Training Wheels for External Sharing in Office 365

External sharing of SharePoint in Office 365, isn’t it awesome? By far one of my favorite features and a huge reason for SMB’s to make the jump to Office 365. Just think, setting up an Extranet where you can collaborate with your customers in SharePoint and you don’t have to pay one dime more in licensing fees for those external users. AND you don’t even have to mess with password resets and maintaining user accounts for those users. It’s beautiful when you think about it.  Sign me up? right? 

I even wrote a blog post that walks you through configuring external access step-by-step so that anyone should be able to get set up and going:

Getting Started with External Access in Office 365

I mean, aside from having multiple ways to do the same thing it’s all pretty straightforward.
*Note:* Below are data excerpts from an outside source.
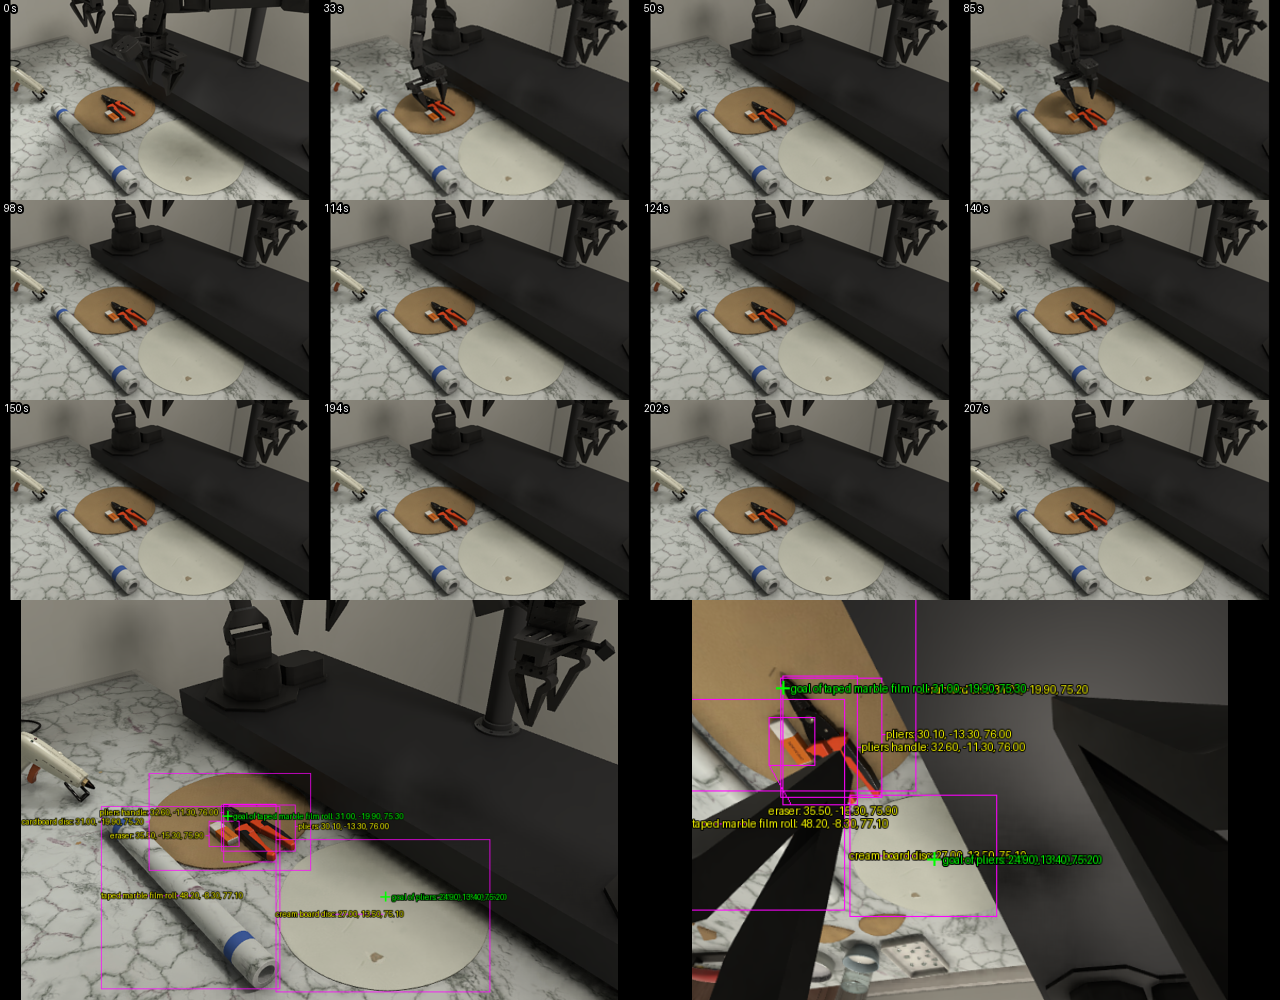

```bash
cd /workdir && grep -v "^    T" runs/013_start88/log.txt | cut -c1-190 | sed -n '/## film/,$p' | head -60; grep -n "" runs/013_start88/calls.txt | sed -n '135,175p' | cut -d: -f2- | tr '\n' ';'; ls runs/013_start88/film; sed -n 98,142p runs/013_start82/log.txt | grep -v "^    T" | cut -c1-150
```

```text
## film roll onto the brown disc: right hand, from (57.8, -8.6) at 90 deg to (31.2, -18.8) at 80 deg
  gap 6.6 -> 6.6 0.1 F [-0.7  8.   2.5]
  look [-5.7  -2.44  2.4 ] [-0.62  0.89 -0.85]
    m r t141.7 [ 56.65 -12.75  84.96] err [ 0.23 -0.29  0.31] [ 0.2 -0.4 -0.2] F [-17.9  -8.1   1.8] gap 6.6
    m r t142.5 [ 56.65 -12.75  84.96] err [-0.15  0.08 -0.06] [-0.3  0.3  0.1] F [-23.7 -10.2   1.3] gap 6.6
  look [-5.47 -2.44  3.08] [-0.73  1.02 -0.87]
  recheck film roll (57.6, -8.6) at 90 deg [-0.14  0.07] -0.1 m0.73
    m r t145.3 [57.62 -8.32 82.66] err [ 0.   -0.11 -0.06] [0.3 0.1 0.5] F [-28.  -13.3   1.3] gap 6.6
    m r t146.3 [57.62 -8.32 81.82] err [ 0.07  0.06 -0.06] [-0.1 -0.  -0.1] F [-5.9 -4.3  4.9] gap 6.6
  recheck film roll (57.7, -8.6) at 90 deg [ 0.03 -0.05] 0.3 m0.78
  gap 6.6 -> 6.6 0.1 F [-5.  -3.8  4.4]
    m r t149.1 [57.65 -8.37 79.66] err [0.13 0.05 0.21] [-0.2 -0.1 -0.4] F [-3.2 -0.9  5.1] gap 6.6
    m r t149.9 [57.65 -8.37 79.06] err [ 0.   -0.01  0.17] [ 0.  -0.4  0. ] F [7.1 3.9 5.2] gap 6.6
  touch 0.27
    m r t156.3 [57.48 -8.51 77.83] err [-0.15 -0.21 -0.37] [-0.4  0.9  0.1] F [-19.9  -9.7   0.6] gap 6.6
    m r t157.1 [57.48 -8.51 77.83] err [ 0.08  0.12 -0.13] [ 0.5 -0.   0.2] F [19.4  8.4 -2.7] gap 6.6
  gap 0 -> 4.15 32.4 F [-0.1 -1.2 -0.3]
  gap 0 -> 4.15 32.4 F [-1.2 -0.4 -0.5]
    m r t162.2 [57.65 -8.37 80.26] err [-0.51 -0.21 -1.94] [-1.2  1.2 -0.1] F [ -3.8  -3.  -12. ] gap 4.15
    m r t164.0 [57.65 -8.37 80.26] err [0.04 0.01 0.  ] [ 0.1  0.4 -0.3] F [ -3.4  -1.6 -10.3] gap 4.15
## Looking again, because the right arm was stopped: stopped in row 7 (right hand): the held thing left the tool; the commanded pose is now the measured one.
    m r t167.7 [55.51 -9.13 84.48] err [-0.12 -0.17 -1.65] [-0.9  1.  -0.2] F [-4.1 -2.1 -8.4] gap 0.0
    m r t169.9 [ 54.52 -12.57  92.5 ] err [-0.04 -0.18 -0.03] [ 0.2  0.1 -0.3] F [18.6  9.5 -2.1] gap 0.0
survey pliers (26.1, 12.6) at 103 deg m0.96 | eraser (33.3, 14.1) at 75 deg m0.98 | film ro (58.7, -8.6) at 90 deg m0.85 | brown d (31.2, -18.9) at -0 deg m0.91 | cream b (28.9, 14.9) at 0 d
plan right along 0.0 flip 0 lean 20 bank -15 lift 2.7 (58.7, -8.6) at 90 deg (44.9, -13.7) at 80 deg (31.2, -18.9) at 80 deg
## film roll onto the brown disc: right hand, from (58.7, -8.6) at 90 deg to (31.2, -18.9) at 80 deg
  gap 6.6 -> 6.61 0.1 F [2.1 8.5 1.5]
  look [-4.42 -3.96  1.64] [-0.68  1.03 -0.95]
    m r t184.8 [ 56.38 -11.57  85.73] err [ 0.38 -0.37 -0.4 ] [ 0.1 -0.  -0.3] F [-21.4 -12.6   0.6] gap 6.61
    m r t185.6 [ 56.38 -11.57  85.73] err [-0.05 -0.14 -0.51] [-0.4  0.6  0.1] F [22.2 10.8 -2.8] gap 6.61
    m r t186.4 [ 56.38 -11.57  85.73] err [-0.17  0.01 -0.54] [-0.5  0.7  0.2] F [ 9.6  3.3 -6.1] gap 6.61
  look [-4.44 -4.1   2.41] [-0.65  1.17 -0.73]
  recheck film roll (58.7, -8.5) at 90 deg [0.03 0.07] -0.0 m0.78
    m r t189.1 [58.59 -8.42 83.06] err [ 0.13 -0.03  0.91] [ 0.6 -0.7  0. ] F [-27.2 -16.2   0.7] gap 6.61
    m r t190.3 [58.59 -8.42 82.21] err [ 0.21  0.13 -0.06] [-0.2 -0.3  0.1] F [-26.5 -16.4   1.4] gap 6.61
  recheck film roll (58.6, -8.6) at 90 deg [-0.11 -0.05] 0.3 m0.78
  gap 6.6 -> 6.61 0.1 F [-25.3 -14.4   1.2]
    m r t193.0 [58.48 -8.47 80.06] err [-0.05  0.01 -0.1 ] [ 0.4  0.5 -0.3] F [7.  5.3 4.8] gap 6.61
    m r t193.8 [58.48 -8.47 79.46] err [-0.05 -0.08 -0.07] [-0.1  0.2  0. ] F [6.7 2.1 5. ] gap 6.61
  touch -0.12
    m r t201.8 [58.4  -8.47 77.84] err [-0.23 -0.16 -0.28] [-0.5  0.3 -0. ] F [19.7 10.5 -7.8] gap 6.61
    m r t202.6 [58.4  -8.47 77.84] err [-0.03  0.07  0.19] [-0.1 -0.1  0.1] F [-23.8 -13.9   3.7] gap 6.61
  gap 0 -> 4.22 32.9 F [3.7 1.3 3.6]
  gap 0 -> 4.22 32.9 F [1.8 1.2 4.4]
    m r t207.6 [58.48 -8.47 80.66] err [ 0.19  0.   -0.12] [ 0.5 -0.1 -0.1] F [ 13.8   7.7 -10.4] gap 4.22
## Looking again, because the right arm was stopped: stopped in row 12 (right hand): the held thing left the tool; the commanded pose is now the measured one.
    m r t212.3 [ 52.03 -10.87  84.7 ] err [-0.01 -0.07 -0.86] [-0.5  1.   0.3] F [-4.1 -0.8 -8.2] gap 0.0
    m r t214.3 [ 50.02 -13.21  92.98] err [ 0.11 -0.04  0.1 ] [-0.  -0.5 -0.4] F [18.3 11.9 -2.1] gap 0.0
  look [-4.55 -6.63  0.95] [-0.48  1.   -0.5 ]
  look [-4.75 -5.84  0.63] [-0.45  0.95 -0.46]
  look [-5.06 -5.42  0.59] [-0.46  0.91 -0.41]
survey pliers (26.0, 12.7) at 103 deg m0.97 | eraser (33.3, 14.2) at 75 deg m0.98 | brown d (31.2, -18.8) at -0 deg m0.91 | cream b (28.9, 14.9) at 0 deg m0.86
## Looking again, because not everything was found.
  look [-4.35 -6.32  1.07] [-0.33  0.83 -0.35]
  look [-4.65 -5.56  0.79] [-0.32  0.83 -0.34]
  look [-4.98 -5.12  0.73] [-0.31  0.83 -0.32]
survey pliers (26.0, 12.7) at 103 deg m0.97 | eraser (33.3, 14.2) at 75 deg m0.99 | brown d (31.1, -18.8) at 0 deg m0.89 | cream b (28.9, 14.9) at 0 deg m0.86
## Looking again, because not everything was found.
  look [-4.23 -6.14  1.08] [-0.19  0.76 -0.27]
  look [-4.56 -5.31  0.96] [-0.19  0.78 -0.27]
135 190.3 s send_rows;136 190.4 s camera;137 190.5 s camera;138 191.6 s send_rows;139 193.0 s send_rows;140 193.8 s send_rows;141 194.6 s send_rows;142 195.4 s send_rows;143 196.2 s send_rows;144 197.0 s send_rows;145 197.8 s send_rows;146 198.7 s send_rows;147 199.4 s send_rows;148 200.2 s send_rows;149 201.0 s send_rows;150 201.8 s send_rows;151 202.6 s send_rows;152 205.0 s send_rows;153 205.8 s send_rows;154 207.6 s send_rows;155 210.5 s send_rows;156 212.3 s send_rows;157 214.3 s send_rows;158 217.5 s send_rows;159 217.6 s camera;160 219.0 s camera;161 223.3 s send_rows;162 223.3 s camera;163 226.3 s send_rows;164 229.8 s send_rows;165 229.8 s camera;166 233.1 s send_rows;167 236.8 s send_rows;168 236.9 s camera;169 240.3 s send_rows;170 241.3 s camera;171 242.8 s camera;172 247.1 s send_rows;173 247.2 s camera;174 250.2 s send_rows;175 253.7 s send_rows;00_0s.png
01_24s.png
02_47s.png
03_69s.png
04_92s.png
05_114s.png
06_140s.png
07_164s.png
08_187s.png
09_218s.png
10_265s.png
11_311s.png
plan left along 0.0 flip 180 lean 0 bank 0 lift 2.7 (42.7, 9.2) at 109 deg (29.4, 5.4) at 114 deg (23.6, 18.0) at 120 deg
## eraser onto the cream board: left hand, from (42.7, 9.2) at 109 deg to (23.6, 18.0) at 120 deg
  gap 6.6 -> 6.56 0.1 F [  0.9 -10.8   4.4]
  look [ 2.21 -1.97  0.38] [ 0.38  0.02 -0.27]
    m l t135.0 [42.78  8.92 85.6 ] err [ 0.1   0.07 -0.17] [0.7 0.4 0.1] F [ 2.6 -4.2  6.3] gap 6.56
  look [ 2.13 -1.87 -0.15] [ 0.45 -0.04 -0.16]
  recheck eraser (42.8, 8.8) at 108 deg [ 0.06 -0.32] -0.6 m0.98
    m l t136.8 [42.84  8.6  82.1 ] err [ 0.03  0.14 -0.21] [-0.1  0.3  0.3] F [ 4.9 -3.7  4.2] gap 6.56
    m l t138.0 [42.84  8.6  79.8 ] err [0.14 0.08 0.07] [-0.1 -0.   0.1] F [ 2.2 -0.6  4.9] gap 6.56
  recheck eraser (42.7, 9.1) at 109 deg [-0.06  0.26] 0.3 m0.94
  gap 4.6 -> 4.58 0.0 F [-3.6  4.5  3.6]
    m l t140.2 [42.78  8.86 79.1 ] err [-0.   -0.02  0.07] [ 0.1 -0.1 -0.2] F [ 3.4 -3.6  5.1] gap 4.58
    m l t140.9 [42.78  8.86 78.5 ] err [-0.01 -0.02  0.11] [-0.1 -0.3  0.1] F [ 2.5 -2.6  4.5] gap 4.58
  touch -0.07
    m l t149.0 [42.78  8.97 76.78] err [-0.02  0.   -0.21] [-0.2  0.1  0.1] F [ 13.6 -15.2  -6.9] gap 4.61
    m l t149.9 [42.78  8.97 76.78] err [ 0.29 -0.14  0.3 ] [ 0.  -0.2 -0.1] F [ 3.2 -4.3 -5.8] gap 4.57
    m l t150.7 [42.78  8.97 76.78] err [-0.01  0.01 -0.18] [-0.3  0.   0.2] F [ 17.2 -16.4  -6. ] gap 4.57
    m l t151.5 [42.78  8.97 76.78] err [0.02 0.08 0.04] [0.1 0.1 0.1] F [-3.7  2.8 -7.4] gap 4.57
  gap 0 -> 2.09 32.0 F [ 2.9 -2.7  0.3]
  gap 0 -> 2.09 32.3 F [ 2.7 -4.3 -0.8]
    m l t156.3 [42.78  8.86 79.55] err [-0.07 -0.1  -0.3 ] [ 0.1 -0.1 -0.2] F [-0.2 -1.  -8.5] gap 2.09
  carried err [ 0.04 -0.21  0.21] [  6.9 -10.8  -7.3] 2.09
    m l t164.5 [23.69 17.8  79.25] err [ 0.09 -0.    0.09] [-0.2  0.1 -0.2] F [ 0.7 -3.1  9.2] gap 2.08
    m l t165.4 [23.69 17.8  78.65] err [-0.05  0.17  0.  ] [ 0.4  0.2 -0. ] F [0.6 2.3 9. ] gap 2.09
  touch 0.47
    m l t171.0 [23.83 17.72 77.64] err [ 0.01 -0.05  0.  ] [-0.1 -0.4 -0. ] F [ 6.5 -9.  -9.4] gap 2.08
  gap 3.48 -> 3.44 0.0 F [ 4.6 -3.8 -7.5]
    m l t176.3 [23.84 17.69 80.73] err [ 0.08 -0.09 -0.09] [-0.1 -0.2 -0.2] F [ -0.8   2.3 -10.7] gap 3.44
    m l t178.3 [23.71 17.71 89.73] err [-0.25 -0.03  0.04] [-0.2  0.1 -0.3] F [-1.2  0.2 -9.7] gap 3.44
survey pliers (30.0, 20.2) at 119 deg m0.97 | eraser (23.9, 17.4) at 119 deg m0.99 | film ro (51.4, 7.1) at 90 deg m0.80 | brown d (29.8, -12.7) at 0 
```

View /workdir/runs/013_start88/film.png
Right? Well… in theory it is. In reality, we deal with real people who don’t know SharePoint like you and I, many of whom are not technical at all. Users, I love them to death, but if you try to make something simple to use, they will complicate it immediately. Take external Sharing for example.  When inviting external users to your SharePoint site there are some key principles you must understand, or you are going to have frustrated users (both internal and external).

Without further ado, here is what everyone needs to understand about inviting external users to your SharePoint sites in Office 365:

A “User” doesn’t exist in SharePoint until they accept the invitation

You invited an external user to your SharePoint site. That’s awesome. However, no “User” exists in SharePoint for that external person until they accept the invitation email and sign in with their Microsoft account.  That means you can’t assign them tasks, alert them, or do anything with their account until they accept the invitation.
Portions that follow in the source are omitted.